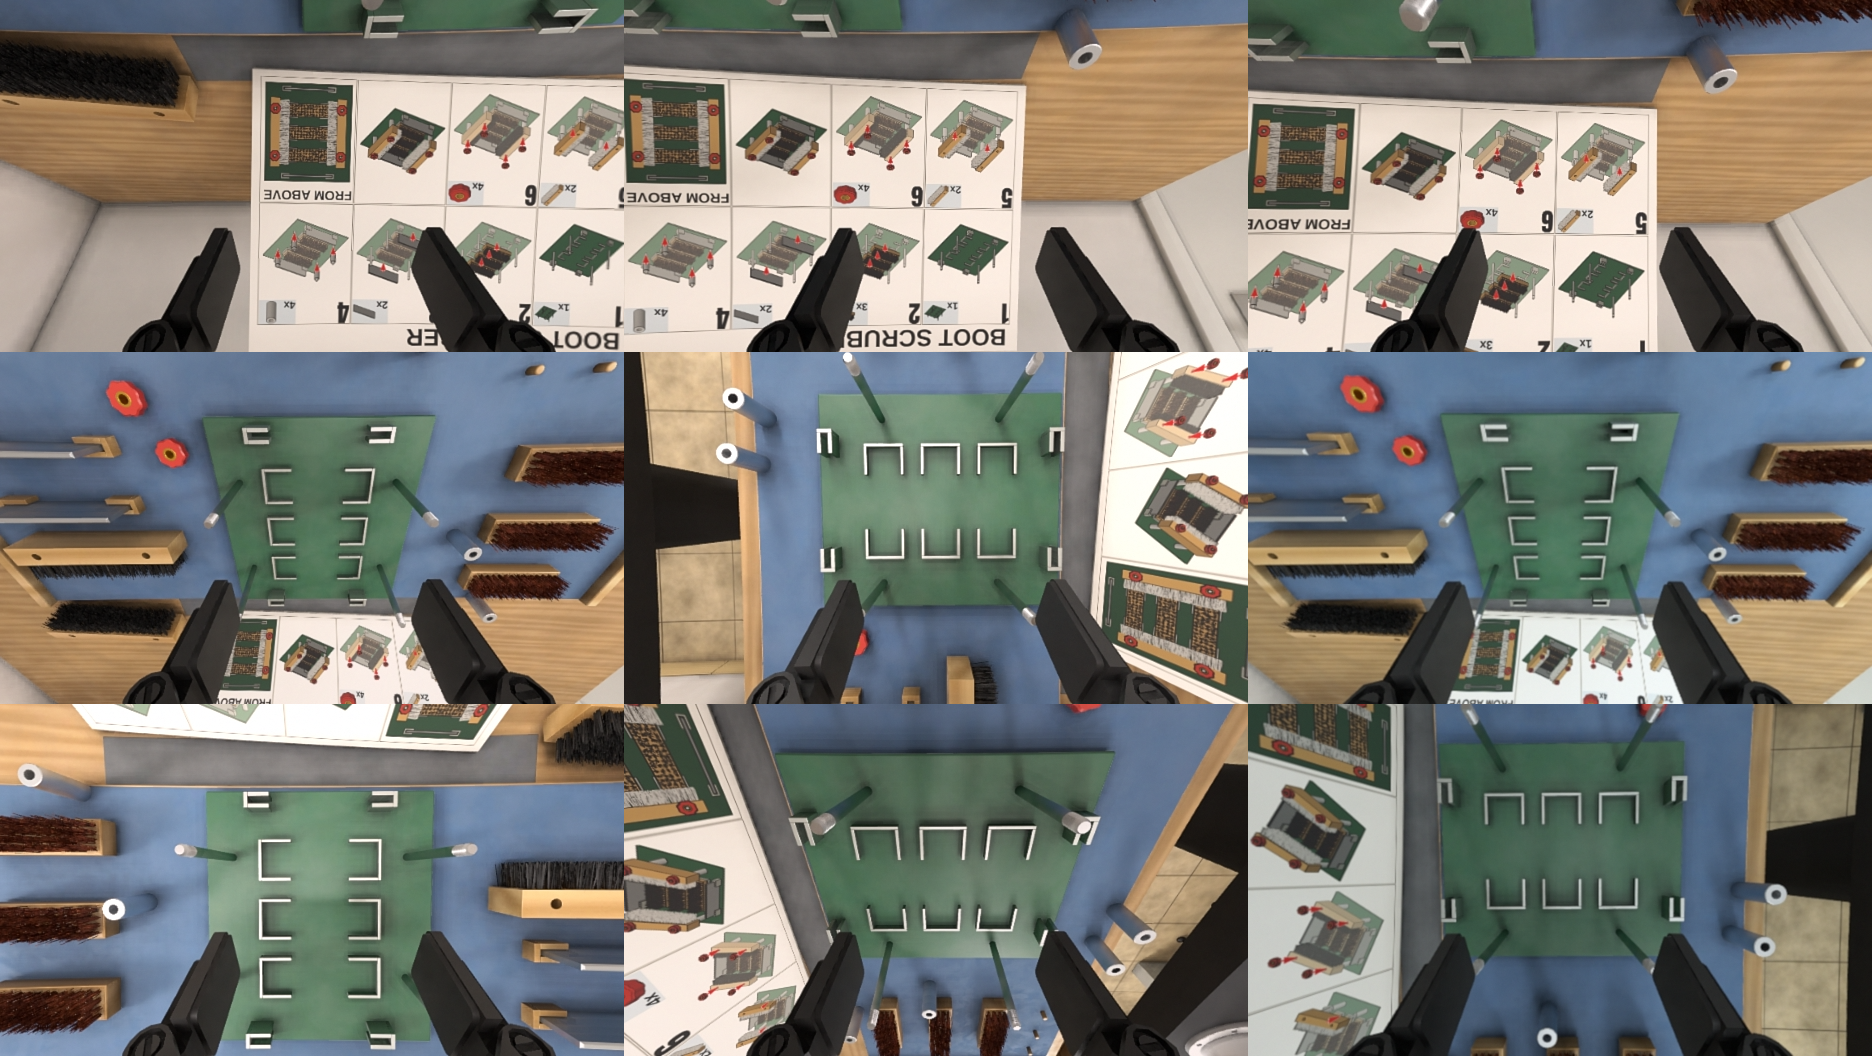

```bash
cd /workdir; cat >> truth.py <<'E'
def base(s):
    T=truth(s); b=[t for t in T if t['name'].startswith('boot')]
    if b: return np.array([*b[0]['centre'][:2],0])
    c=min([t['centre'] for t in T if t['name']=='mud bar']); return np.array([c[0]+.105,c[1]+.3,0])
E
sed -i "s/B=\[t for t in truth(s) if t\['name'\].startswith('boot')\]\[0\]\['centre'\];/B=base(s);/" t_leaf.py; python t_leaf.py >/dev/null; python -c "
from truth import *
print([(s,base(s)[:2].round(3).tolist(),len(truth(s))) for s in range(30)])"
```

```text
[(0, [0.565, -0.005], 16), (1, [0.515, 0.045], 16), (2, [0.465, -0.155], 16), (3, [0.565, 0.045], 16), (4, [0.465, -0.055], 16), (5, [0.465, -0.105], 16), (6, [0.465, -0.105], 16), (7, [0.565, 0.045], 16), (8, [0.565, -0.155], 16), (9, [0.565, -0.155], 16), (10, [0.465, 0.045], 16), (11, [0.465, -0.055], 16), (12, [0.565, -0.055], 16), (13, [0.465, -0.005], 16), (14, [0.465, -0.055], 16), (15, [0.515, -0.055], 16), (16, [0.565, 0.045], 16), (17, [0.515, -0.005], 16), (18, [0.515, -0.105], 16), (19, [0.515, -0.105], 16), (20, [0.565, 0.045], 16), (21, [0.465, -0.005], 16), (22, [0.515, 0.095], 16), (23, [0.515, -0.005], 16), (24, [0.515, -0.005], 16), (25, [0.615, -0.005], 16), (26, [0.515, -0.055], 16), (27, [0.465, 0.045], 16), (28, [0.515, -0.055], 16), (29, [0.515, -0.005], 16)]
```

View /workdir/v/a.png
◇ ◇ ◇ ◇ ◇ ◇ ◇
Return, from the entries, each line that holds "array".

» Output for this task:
    if b: return np.array([*b[0]['centre'][:2],0])
    c=min([t['centre'] for t in T if t['name']=='mud bar']); return np.array([c[0]+.105,c[1]+.3,0])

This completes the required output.